CUT TO: EXT. DAY. A residential suburban street in Washington DC.

Space Expert:
Right now, the Soviets have a very dynamic program, a well thought-out program, and indeed the United States is foundering in a whole mess of technical and leadership problems. The idea of what we’re trying to do is to let the public know that, yes, the Soviets have something and it’s up there, and they should be aware of that, and the American program is in trouble.

- WJLA Local Evening News, 30th April 1975[1]

++++++++++++++++++++​

The long-discussed Multi-module Cosmic Base Station (MKBS) could trace its lineage all the way back to the Orbital Station (OS) concept proposed by Korolev in 1960 as a military base in space. This later evolved into the MKBS, which was to form the centrepiece of an expansive Multi-module Orbital Complex (MOK), a constellation of military satellite systems serviced on orbit by human crews operating out of the MKBS. Despite much of this military role being assigned to first Chelomei then Glushko under the Almaz project, the MKBS had remained on TsKBEM’s books as an authorised project, waiting for the N-1 launch vehicle that would make it possible. With Groza reaching something like routine operations, and conscious of the success of the competing Almaz space stations, in mid-1973 Mishin had ordered an acceleration of efforts to put the first MKBS station into orbit.
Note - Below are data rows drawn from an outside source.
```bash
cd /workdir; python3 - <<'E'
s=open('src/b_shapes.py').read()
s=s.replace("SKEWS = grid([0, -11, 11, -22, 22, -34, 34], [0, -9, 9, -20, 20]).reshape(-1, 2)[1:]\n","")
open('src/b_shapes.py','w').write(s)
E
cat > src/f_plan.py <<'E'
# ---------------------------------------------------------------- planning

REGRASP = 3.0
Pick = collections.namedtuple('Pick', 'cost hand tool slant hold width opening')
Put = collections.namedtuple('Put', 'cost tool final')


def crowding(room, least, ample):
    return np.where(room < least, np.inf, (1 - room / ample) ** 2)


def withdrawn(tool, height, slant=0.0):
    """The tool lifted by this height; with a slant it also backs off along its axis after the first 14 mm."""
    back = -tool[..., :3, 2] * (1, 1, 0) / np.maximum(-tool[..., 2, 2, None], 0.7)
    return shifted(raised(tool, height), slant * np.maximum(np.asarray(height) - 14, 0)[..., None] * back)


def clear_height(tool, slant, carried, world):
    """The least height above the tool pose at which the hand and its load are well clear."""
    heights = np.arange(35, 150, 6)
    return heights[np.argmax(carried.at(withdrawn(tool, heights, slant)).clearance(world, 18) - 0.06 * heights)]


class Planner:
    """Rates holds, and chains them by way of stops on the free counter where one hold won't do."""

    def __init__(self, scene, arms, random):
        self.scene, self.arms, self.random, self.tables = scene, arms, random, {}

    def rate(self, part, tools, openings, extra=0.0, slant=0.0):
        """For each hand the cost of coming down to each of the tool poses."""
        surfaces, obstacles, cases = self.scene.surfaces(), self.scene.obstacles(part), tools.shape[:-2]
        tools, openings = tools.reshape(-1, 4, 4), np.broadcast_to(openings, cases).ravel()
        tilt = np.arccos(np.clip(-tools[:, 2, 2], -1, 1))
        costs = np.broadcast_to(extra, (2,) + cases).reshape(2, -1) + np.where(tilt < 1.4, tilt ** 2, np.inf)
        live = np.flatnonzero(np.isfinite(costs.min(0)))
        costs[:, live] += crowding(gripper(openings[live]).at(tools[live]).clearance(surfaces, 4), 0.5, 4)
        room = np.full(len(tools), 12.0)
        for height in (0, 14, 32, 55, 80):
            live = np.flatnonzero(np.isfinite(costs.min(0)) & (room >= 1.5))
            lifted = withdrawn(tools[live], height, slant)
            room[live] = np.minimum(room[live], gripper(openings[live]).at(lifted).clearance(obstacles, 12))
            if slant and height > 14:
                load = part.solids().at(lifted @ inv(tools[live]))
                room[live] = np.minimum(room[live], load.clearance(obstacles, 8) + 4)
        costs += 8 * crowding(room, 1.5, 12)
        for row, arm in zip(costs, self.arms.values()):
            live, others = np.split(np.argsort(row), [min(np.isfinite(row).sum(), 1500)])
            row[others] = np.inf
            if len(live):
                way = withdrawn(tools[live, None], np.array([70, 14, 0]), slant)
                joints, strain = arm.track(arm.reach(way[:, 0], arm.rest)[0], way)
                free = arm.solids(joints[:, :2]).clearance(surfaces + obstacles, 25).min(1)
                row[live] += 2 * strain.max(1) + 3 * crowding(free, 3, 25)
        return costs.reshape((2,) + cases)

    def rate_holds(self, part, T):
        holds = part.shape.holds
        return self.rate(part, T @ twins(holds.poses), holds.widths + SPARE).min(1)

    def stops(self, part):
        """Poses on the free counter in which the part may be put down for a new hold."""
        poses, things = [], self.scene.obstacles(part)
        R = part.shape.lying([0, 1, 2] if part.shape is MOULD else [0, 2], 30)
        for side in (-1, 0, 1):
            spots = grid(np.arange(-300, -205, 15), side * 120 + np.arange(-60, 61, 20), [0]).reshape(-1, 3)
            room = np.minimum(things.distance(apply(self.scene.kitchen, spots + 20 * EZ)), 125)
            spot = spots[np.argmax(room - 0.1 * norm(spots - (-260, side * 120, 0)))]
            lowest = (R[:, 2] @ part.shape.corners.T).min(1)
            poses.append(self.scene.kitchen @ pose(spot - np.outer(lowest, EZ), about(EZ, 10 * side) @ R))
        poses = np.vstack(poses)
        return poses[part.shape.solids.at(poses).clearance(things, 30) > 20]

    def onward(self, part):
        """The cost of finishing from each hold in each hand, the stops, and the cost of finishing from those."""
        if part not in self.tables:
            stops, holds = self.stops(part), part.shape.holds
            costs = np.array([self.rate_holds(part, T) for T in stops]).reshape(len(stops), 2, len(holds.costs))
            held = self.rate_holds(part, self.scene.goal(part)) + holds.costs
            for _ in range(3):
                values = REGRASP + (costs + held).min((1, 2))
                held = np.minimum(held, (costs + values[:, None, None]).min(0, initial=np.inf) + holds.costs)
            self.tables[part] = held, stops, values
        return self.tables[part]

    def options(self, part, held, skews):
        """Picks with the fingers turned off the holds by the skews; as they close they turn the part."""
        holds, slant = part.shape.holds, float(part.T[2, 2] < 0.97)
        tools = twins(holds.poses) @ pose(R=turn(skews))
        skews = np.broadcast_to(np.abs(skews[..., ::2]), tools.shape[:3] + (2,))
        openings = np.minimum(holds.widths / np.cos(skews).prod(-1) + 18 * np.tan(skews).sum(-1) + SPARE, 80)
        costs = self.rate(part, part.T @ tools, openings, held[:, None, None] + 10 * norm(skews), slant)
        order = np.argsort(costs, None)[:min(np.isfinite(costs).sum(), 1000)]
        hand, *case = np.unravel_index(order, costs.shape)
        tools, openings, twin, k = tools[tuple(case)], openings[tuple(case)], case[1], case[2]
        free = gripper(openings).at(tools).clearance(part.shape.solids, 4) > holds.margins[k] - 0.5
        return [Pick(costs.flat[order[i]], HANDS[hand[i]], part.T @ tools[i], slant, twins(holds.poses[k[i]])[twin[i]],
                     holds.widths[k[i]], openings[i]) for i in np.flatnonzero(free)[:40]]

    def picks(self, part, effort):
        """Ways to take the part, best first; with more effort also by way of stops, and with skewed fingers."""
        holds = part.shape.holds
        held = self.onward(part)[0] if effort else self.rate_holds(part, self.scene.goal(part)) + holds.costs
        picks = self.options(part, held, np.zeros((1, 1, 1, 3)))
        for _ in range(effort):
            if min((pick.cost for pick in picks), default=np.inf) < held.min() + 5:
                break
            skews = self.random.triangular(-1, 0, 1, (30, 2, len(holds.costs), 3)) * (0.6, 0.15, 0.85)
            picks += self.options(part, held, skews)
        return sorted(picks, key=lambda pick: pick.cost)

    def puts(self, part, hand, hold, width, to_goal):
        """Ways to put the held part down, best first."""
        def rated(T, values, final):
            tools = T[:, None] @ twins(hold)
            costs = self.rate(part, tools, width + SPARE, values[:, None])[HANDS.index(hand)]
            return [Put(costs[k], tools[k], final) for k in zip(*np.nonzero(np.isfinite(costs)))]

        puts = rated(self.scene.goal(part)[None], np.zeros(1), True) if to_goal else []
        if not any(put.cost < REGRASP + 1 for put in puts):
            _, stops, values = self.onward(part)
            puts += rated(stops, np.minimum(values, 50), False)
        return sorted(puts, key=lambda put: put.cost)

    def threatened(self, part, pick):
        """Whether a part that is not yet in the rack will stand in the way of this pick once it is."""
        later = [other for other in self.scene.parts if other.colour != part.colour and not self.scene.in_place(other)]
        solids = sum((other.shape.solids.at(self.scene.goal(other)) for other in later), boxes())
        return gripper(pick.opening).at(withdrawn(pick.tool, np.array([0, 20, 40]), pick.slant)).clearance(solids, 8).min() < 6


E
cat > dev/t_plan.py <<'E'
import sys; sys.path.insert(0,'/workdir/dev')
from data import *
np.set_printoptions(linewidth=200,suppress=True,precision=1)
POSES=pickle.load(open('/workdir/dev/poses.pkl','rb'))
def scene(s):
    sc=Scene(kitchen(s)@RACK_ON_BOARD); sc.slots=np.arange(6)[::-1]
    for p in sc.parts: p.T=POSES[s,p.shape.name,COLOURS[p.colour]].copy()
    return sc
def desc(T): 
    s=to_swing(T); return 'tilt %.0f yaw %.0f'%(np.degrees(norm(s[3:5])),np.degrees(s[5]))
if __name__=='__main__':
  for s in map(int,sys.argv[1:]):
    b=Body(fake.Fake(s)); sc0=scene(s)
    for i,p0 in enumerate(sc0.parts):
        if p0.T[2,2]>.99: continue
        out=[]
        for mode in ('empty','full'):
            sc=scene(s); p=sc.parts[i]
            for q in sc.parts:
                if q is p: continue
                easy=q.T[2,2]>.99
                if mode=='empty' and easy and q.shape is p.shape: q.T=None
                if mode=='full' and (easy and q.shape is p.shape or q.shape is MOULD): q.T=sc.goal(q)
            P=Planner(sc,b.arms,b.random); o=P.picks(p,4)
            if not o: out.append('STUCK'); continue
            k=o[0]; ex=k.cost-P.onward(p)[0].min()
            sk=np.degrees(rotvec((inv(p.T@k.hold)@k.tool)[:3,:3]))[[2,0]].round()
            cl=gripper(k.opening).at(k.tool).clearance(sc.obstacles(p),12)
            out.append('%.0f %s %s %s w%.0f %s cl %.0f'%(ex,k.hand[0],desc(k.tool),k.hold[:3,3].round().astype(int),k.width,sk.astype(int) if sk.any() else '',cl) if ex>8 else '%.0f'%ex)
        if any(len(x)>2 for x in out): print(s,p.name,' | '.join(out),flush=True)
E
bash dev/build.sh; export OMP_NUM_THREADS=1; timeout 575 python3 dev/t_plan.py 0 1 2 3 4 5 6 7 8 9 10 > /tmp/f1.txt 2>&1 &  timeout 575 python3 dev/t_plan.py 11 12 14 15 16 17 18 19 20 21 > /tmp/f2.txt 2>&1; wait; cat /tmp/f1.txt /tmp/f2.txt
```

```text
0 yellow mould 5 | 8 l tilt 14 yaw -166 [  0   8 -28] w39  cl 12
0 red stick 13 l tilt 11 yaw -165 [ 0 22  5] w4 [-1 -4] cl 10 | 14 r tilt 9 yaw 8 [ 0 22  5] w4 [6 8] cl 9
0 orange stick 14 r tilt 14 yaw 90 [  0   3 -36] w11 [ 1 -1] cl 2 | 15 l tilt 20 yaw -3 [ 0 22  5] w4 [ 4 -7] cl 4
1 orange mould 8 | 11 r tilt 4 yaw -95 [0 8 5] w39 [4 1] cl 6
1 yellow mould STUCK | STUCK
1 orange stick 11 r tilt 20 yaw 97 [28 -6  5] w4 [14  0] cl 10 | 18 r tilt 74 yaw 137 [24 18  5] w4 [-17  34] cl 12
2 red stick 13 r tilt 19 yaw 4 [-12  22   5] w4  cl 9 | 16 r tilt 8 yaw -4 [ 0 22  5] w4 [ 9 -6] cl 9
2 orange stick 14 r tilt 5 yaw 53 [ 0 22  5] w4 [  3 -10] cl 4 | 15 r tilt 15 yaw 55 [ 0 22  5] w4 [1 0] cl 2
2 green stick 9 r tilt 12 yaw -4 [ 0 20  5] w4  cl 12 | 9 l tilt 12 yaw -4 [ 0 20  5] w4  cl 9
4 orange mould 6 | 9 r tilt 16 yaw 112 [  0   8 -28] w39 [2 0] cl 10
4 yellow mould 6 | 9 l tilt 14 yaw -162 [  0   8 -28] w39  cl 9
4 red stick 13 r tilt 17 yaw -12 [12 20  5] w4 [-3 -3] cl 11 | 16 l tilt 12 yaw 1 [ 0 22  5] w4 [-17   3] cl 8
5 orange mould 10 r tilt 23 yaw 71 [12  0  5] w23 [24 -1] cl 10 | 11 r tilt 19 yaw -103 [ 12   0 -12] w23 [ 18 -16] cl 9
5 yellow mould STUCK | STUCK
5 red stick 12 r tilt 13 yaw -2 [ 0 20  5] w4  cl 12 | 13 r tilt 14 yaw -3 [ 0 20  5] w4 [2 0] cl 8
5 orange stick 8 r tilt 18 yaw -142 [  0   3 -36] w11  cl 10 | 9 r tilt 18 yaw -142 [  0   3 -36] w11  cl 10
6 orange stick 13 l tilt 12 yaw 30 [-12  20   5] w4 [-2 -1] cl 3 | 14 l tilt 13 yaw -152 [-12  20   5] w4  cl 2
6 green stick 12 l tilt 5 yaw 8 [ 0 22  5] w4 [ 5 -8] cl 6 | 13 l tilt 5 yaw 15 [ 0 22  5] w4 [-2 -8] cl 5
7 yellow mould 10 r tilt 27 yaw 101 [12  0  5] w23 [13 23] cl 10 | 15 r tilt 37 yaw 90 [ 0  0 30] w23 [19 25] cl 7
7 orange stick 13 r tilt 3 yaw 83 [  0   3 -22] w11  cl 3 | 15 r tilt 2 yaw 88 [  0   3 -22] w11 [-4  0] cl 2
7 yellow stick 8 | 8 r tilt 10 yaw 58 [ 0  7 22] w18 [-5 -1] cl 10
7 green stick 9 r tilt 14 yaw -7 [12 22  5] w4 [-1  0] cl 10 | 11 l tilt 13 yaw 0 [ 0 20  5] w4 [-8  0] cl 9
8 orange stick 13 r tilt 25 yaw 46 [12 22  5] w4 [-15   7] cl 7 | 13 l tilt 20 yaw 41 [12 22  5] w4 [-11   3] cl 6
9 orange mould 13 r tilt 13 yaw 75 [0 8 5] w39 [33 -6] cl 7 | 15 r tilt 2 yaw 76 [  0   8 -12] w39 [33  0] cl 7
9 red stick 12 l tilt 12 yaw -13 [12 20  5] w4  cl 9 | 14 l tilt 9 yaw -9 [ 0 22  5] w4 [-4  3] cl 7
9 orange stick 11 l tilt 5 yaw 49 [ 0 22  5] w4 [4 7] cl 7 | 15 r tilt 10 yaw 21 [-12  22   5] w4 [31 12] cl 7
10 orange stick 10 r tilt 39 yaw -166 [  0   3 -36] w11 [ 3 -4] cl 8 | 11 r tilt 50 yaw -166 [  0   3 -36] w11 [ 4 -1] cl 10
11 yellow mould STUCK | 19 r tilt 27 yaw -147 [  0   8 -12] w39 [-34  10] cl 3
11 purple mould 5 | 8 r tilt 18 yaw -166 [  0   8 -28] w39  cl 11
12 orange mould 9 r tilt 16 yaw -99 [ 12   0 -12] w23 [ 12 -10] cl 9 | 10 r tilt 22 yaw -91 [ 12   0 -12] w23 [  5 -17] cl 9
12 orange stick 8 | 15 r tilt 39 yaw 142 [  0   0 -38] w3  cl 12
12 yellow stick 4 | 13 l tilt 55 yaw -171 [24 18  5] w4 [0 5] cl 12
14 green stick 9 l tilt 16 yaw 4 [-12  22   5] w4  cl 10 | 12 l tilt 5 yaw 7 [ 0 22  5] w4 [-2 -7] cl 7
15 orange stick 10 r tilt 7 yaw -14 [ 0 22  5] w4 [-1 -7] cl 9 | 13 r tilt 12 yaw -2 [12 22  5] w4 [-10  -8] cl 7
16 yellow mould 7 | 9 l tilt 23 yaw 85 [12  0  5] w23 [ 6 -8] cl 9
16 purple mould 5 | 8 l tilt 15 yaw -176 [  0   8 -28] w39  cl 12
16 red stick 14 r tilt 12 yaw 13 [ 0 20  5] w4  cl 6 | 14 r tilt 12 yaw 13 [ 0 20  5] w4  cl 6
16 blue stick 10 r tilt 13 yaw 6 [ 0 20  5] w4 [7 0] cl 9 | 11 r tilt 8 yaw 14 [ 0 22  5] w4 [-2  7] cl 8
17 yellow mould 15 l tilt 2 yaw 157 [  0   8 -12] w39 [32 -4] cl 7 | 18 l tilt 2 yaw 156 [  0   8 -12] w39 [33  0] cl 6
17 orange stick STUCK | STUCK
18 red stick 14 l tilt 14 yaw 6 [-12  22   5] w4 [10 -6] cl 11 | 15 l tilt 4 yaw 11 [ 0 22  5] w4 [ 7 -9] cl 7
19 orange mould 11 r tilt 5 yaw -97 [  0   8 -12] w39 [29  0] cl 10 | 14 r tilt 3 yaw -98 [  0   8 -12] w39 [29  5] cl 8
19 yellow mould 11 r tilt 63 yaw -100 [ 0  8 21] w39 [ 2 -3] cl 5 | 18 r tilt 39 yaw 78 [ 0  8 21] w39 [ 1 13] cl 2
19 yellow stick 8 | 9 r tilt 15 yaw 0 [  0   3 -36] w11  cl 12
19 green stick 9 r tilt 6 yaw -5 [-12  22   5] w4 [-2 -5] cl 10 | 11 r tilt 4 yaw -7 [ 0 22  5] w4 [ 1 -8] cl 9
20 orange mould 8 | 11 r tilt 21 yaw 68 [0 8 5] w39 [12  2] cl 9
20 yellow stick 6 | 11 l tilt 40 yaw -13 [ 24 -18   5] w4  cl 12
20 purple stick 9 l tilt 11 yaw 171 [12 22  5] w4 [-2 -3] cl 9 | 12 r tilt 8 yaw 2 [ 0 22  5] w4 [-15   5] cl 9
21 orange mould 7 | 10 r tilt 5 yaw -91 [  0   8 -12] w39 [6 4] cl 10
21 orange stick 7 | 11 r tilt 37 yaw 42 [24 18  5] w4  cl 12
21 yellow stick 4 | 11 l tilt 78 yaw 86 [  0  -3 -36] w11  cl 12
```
The starting point for Mishin’s initial MKBS station was the OS-1 design that had reached the mock-up stage in 1969. Using one of these mock-ups as the basis of a pressure hull, the design was modified to use solar panels rather than the originally planned nuclear reactor, which was not expected to be ready for flight until 1978 at the earliest. Systems adapted from Soyuz or borrowed from Almaz were used to fit out the station, with the Soyuz 7K-OKS variant providing crew transfer services. Although the longer term plan was to support crews of six-to-nine cosmonauts and resupply with a new, automated Soyuz derived cargo ship, this first station would host a single docking port, with the bulk of the supplies needed to support up to five missions of three cosmonauts being launched with the station. This was made possible by the increased size and launch mass of the station, as well as the shortage of scientific experiments available to fill the hull at short notice.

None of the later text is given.